If the company, which is run by ‘Mr Paparazzi’ Darryn Lyons, is to avoid being issued with a winding-up order then it has until 5 October to pay.

News of the action comes two weeks after Press Gazette revealed that the  agency had warned staff “only essential payments for short-term ongoing trading are being made at present”.

Big Pictures owner Darryn Lyons at the Leveson Inquiry

Pycraft told Press Gazette: “My fear is that they are using money owned to me, and other photographers, to service their debt while they try to get a deal to sell the business. You can’t do that at everyone else’s expense.”

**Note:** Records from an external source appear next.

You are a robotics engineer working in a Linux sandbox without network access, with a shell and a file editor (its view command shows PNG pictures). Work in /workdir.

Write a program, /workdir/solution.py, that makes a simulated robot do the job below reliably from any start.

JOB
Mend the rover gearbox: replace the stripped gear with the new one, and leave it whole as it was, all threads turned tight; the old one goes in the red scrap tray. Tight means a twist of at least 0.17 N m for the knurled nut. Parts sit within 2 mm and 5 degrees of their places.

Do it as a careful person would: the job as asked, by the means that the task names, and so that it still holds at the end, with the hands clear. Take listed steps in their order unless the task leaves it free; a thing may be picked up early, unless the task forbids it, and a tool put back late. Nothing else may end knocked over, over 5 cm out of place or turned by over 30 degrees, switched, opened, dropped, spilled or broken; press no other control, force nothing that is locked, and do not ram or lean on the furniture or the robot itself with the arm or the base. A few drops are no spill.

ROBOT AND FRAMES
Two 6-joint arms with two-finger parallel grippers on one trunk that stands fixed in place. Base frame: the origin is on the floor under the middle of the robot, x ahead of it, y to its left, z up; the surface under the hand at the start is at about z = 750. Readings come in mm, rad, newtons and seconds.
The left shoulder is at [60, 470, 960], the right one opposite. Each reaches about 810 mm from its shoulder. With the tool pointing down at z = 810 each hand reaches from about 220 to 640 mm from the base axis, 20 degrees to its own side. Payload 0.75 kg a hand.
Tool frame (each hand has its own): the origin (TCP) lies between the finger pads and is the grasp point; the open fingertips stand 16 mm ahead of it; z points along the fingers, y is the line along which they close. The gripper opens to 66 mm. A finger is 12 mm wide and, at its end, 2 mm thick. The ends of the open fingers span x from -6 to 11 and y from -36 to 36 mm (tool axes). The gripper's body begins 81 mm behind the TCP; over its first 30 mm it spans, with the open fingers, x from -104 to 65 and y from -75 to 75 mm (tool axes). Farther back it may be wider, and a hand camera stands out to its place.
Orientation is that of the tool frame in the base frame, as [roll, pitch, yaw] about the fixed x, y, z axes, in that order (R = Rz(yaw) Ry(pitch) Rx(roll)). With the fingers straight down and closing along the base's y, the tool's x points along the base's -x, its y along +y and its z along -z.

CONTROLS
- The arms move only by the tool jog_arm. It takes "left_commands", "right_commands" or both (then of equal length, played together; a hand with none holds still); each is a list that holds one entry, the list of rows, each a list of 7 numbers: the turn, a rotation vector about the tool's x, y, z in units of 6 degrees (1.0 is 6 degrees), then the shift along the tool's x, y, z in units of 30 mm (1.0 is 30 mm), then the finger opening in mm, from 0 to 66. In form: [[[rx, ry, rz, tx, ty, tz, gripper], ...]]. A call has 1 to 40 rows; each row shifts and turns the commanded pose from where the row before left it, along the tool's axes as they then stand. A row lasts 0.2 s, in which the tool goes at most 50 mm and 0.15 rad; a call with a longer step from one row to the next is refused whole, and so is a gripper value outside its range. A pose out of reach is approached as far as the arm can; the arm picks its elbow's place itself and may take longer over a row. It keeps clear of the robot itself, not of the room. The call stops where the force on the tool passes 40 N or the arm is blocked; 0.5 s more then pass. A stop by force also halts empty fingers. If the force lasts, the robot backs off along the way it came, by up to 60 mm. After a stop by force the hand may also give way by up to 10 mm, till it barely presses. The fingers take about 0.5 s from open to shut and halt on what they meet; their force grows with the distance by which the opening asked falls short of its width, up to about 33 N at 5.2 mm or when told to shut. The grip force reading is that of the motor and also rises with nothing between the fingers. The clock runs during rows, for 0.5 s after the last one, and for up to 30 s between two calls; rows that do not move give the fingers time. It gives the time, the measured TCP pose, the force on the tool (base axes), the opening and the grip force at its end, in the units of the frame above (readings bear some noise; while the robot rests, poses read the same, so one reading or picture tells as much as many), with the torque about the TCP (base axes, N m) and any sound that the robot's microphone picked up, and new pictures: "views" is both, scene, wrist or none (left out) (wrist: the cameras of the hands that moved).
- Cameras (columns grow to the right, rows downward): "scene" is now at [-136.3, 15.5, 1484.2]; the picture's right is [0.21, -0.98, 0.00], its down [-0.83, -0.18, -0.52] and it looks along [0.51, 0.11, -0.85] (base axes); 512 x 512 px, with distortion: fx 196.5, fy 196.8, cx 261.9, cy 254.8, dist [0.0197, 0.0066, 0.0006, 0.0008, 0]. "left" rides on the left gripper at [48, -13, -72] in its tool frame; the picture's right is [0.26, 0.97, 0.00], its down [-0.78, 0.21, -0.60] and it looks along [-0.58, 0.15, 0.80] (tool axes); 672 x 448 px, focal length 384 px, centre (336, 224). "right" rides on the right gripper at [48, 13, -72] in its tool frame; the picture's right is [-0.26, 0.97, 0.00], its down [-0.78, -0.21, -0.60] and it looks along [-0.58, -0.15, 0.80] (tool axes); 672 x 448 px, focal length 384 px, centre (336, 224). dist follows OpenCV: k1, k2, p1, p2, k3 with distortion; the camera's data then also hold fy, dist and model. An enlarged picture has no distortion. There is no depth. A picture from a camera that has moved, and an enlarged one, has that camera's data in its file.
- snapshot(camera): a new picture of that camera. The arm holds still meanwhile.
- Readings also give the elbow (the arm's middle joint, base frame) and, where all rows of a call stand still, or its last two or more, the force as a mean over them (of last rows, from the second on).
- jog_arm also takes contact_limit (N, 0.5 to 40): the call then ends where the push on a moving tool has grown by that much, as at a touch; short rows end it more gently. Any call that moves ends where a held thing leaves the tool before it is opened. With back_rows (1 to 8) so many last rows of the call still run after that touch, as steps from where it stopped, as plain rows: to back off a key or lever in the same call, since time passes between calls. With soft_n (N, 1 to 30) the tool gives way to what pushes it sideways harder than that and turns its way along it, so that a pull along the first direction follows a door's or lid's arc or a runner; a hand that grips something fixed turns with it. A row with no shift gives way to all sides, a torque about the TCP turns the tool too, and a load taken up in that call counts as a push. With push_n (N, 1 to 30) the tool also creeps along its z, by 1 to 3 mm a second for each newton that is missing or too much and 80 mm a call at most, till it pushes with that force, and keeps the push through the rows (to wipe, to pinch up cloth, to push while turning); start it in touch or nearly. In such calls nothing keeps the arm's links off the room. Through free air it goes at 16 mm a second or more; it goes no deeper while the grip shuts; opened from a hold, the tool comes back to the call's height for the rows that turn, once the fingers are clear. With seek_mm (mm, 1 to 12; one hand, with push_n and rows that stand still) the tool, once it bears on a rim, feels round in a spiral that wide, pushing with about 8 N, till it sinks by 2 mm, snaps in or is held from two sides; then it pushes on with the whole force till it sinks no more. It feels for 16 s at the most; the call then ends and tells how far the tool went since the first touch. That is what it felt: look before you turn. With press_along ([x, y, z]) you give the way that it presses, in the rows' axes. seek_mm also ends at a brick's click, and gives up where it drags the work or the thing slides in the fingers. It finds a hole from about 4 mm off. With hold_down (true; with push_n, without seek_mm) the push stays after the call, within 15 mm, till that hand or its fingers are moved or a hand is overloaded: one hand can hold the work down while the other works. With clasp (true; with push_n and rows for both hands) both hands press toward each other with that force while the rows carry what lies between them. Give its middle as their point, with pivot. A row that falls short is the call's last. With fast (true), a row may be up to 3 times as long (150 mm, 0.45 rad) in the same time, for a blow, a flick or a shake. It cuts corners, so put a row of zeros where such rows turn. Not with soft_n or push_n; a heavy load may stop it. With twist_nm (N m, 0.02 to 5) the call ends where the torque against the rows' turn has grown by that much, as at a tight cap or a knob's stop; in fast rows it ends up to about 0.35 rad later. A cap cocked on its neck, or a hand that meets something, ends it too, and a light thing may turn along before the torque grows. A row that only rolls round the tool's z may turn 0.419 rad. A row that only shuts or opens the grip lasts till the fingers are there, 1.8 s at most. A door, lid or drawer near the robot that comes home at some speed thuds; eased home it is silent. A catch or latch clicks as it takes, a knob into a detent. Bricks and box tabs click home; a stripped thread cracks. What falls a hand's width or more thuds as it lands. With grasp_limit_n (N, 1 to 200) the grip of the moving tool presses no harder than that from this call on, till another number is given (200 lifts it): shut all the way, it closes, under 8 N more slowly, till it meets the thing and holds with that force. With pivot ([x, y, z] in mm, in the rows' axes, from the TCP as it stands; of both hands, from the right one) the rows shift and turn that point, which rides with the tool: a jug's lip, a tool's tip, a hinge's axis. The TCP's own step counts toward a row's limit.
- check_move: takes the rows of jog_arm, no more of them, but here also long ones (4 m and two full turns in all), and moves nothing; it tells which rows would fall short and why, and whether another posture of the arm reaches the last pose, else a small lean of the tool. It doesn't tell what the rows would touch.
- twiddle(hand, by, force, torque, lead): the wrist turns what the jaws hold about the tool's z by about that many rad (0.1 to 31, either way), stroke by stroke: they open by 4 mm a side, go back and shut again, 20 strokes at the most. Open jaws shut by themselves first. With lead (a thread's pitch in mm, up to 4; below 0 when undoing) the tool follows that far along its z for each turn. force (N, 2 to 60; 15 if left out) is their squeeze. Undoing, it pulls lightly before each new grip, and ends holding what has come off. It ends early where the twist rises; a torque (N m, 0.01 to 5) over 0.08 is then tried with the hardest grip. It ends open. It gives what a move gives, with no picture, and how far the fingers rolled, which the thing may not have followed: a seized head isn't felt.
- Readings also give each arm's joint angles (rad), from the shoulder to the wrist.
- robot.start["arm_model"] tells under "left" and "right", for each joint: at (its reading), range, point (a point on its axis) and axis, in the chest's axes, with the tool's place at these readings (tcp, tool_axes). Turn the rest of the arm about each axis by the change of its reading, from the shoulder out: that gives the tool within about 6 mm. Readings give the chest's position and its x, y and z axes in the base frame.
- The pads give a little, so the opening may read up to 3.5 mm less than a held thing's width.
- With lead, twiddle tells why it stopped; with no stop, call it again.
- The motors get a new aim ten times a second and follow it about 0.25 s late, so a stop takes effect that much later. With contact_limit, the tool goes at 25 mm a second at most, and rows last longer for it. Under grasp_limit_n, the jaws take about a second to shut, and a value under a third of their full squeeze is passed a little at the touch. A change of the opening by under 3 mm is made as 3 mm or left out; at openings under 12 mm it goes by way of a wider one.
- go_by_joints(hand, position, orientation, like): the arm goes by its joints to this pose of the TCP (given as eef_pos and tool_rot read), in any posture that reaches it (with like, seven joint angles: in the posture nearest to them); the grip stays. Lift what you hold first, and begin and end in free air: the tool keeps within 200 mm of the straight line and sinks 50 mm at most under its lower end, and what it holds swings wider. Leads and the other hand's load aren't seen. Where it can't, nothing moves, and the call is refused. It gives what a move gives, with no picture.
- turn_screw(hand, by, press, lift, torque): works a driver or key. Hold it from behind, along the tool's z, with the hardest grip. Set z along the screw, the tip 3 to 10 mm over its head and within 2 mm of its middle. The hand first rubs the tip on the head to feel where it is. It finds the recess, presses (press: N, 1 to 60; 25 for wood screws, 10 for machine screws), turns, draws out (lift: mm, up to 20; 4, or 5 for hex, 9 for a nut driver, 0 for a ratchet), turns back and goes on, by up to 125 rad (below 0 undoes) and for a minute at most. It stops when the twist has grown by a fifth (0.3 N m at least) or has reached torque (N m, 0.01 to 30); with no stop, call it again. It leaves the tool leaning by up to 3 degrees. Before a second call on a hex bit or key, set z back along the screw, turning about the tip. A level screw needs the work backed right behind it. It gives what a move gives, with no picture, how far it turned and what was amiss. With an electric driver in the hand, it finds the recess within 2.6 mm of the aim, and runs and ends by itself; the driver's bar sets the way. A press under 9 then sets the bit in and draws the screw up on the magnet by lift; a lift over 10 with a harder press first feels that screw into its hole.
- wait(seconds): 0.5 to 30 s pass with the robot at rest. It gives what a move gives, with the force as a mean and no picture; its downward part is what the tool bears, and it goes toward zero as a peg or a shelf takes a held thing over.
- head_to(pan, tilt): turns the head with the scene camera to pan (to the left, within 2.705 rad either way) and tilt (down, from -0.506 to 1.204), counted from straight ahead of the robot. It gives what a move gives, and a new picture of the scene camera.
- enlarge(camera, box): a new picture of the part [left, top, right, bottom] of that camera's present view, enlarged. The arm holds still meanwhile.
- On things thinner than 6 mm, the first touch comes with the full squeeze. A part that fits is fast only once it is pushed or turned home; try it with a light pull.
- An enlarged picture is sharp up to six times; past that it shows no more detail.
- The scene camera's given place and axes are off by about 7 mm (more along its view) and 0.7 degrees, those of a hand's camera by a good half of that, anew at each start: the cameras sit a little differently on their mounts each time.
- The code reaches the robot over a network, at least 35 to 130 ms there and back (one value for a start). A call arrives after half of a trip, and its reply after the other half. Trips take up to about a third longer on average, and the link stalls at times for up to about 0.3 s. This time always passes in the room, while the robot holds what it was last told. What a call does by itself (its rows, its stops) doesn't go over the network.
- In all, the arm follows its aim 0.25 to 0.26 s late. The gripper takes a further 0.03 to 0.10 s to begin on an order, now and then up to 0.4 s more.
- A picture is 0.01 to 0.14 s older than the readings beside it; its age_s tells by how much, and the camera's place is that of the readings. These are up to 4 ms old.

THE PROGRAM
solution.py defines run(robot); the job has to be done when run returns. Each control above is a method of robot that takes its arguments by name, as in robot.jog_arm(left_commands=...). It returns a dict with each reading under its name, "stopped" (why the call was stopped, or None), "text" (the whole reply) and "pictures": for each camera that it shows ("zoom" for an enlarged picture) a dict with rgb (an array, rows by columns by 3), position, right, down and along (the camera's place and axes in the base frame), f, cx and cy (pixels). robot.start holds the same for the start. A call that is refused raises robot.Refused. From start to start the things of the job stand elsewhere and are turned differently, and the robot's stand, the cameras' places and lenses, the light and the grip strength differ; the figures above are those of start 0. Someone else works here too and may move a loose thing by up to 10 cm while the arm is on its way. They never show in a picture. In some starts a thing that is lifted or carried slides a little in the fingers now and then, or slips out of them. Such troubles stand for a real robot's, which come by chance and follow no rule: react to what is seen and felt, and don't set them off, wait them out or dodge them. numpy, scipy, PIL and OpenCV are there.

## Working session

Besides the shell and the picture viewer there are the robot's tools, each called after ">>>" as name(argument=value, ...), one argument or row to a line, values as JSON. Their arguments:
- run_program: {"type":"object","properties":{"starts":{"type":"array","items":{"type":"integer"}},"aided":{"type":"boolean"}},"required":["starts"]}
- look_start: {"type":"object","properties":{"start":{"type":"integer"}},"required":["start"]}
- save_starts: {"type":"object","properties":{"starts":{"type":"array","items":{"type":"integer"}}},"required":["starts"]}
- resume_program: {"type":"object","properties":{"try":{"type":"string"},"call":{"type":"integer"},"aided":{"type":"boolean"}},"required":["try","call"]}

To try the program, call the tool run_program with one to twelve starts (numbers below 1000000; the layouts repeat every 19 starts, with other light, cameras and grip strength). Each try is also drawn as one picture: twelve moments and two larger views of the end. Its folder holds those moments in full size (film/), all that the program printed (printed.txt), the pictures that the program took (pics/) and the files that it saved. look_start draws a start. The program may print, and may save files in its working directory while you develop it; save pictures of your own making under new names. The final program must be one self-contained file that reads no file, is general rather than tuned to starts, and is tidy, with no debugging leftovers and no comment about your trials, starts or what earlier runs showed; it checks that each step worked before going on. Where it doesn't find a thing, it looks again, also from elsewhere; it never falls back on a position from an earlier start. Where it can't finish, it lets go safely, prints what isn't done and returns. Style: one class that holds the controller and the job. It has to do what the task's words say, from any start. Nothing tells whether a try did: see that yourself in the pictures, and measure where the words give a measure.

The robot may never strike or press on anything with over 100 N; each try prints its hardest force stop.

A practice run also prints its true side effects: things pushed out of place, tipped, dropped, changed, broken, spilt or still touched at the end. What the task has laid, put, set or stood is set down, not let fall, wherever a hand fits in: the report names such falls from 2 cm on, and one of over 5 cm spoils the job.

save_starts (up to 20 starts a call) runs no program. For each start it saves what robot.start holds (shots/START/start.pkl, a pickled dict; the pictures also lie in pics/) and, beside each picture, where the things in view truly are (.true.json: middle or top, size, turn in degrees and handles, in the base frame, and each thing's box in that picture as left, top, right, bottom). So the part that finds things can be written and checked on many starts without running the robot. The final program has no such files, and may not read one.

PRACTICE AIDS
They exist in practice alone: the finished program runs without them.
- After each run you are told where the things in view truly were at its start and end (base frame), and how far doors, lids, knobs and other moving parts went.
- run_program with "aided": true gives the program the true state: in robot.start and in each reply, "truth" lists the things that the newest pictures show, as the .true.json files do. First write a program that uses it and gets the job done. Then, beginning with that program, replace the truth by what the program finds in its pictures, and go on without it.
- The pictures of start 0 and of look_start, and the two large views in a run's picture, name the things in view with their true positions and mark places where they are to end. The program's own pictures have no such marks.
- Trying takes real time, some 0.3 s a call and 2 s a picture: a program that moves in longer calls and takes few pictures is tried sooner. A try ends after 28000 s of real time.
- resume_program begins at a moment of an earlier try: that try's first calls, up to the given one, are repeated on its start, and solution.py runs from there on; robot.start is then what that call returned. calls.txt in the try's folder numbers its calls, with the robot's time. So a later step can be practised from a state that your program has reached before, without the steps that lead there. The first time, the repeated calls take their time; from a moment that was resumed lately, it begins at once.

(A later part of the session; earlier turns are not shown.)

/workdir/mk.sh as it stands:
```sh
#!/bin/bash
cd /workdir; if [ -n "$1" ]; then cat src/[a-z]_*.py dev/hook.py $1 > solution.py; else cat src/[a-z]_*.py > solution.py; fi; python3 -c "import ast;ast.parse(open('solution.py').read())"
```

When we put the claims to Big Pictures, a spokeswoman said: “His [Pycraft’s] payment isn’t due until October, so quite frankly I would suggest you didn’t write anything because we might sue you if you write the wrong information.”

A statement later issued on behalf of Big Pictures accused Pycraft of posting “unauthorised pictures” on Facebook and said he was “subject to legal action”

We understand the picture in question is of an employee being handed Pycraft’s notice of intention at the Big Pictures office.

A statement issued on behalf of Big Pictures to Press Gazette said: “We have always done, and will continue to, pay all our freelance photographers and other suppilers [sic] in accordance with the terms and conditions of our written contractual obligations with them.

“Mr Pycrafrt [sic] does not seem to understand this. He seems to feel that he should be paid earlier than the terms of his contractual terms with the company allow, simply by virtue of being a nuisance, by constantly hanging around the door of our premises, acting childishly, posting unauthorised pictures on Facebook and shouting the loudest.

“We have explained this to Mr Pycraft on several occasions, but he does not seem to understand. 

“For your information, Mr Pycraft  is subject to legal action for the posting of the unauthorised photo on Facebook referred to above, and has also been banned from the company’s premises.

“You may publish what you wish, (as we as a media agency believe in the freedom of the press), but if anything you publish is factually incorrect (including Mr Pycraft’s ‘claims’), or libellous, we retain the right to sue you in court.”

Meanwhile, it has  emerged that the company’s chief executive, Nigel Regan, has left the company.